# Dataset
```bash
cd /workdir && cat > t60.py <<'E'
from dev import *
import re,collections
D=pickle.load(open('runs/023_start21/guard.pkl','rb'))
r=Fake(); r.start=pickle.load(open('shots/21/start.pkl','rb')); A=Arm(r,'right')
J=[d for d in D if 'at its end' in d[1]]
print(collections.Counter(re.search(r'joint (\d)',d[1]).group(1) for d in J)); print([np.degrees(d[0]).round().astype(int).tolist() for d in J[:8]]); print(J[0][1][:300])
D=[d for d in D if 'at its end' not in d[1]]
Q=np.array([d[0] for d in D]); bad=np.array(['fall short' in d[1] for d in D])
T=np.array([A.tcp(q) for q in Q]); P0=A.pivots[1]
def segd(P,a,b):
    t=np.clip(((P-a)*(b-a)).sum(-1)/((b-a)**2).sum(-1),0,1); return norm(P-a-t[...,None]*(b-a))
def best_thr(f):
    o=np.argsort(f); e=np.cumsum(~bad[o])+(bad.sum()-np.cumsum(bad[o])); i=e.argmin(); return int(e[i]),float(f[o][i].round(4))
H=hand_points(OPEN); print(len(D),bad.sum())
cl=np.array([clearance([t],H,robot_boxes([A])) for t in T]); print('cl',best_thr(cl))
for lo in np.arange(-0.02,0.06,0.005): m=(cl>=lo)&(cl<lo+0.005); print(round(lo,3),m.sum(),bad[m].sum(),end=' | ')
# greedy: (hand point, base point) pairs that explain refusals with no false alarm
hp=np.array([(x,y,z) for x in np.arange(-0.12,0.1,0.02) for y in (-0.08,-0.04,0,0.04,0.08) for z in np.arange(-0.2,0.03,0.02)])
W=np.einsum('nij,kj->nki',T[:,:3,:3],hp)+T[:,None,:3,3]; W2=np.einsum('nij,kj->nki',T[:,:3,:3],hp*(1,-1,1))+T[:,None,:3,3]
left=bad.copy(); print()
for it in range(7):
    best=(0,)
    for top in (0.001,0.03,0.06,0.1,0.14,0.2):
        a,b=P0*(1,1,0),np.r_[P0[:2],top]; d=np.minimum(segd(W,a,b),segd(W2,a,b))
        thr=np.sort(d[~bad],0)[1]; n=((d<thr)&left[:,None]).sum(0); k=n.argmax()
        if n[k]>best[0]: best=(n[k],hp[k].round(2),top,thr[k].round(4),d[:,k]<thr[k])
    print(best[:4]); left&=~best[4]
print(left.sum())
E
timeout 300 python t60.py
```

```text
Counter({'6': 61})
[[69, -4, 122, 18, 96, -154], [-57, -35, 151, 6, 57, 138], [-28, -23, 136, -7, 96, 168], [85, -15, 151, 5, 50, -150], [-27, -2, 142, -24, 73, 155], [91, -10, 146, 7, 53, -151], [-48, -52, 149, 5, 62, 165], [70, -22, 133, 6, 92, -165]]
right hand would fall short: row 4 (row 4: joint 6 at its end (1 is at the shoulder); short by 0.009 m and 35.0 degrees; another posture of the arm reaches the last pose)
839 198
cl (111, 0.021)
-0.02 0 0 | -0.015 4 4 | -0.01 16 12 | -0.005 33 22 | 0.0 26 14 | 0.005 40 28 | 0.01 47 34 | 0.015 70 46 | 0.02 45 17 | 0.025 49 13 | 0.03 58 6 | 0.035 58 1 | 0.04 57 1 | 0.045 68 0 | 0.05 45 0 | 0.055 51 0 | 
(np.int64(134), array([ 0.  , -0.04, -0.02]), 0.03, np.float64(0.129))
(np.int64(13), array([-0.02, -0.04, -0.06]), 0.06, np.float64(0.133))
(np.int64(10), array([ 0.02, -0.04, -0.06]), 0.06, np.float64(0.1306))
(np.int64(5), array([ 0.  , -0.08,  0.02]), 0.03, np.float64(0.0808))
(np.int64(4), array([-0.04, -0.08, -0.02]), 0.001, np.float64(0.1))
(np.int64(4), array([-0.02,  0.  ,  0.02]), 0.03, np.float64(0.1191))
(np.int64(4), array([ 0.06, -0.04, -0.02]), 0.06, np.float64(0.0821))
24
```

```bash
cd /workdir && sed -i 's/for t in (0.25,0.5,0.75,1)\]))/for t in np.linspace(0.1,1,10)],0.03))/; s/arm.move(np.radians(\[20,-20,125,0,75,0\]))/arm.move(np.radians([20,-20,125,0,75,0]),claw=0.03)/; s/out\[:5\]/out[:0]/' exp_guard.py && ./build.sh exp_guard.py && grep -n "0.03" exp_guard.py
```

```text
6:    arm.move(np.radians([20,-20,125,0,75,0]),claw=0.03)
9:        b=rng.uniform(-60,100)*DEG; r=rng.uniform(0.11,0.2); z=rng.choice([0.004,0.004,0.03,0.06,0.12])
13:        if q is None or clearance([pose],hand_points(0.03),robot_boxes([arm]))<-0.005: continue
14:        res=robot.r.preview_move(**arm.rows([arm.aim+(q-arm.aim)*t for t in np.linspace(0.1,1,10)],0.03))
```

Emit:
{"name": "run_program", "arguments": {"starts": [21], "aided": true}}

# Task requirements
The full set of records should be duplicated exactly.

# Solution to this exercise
```bash
cd /workdir && cat > t60.py <<'E'
from dev import *
import re,collections
D=pickle.load(open('runs/023_start21/guard.pkl','rb'))
r=Fake(); r.start=pickle.load(open('shots/21/start.pkl','rb')); A=Arm(r,'right')
J=[d for d in D if 'at its end' in d[1]]
print(collections.Counter(re.search(r'joint (\d)',d[1]).group(1) for d in J)); print([np.degrees(d[0]).round().astype(int).tolist() for d in J[:8]]); print(J[0][1][:300])
D=[d for d in D if 'at its end' not in d[1]]
Q=np.array([d[0] for d in D]); bad=np.array(['fall short' in d[1] for d in D])
T=np.array([A.tcp(q) for q in Q]); P0=A.pivots[1]
def segd(P,a,b):
    t=np.clip(((P-a)*(b-a)).sum(-1)/((b-a)**2).sum(-1),0,1); return norm(P-a-t[...,None]*(b-a))
def best_thr(f):
    o=np.argsort(f); e=np.cumsum(~bad[o])+(bad.sum()-np.cumsum(bad[o])); i=e.argmin(); return int(e[i]),float(f[o][i].round(4))
H=hand_points(OPEN); print(len(D),bad.sum())
cl=np.array([clearance([t],H,robot_boxes([A])) for t in T]); print('cl',best_thr(cl))
for lo in np.arange(-0.02,0.06,0.005): m=(cl>=lo)&(cl<lo+0.005); print(round(lo,3),m.sum(),bad[m].sum(),end=' | ')
# greedy: (hand point, base point) pairs that explain refusals with no false alarm
hp=np.array([(x,y,z) for x in np.arange(-0.12,0.1,0.02) for y in (-0.08,-0.04,0,0.04,0.08) for z in np.arange(-0.2,0.03,0.02)])
W=np.einsum('nij,kj->nki',T[:,:3,:3],hp)+T[:,None,:3,3]; W2=np.einsum('nij,kj->nki',T[:,:3,:3],hp*(1,-1,1))+T[:,None,:3,3]
left=bad.copy(); print()
for it in range(7):
    best=(0,)
    for top in (0.001,0.03,0.06,0.1,0.14,0.2):
        a,b=P0*(1,1,0),np.r_[P0[:2],top]; d=np.minimum(segd(W,a,b),segd(W2,a,b))
        thr=np.sort(d[~bad],0)[1]; n=((d<thr)&left[:,None]).sum(0); k=n.argmax()
        if n[k]>best[0]: best=(n[k],hp[k].round(2),top,thr[k].round(4),d[:,k]<thr[k])
    print(best[:4]); left&=~best[4]
print(left.sum())
E
timeout 300 python t60.py
```

```text
Counter({'6': 61})
[[69, -4, 122, 18, 96, -154], [-57, -35, 151, 6, 57, 138], [-28, -23, 136, -7, 96, 168], [85, -15, 151, 5, 50, -150], [-27, -2, 142, -24, 73, 155], [91, -10, 146, 7, 53, -151], [-48, -52, 149, 5, 62, 165], [70, -22, 133, 6, 92, -165]]
right hand would fall short: row 4 (row 4: joint 6 at its end (1 is at the shoulder); short by 0.009 m and 35.0 degrees; another posture of the arm reaches the last pose)
839 198
cl (111, 0.021)
-0.02 0 0 | -0.015 4 4 | -0.01 16 12 | -0.005 33 22 | 0.0 26 14 | 0.005 40 28 | 0.01 47 34 | 0.015 70 46 | 0.02 45 17 | 0.025 49 13 | 0.03 58 6 | 0.035 58 1 | 0.04 57 1 | 0.045 68 0 | 0.05 45 0 | 0.055 51 0 | 
(np.int64(134), array([ 0.  , -0.04, -0.02]), 0.03, np.float64(0.129))
(np.int64(13), array([-0.02, -0.04, -0.06]), 0.06, np.float64(0.133))
(np.int64(10), array([ 0.02, -0.04, -0.06]), 0.06, np.float64(0.1306))
(np.int64(5), array([ 0.  , -0.08,  0.02]), 0.03, np.float64(0.0808))
(np.int64(4), array([-0.04, -0.08, -0.02]), 0.001, np.float64(0.1))
(np.int64(4), array([-0.02,  0.  ,  0.02]), 0.03, np.float64(0.1191))
(np.int64(4), array([ 0.06, -0.04, -0.02]), 0.06, np.float64(0.0821))
24
```

```bash
cd /workdir && sed -i 's/for t in (0.25,0.5,0.75,1)\]))/for t in np.linspace(0.1,1,10)],0.03))/; s/arm.move(np.radians(\[20,-20,125,0,75,0\]))/arm.move(np.radians([20,-20,125,0,75,0]),claw=0.03)/; s/out\[:5\]/out[:0]/' exp_guard.py && ./build.sh exp_guard.py && grep -n "0.03" exp_guard.py
```

```text
6:    arm.move(np.radians([20,-20,125,0,75,0]),claw=0.03)
9:        b=rng.uniform(-60,100)*DEG; r=rng.uniform(0.11,0.2); z=rng.choice([0.004,0.004,0.03,0.06,0.12])
13:        if q is None or clearance([pose],hand_points(0.03),robot_boxes([arm]))<-0.005: continue
14:        res=robot.r.preview_move(**arm.rows([arm.aim+(q-arm.aim)*t for t in np.linspace(0.1,1,10)],0.03))
```

Emit:
{"name": "run_program", "arguments": {"starts": [21], "aided": true}}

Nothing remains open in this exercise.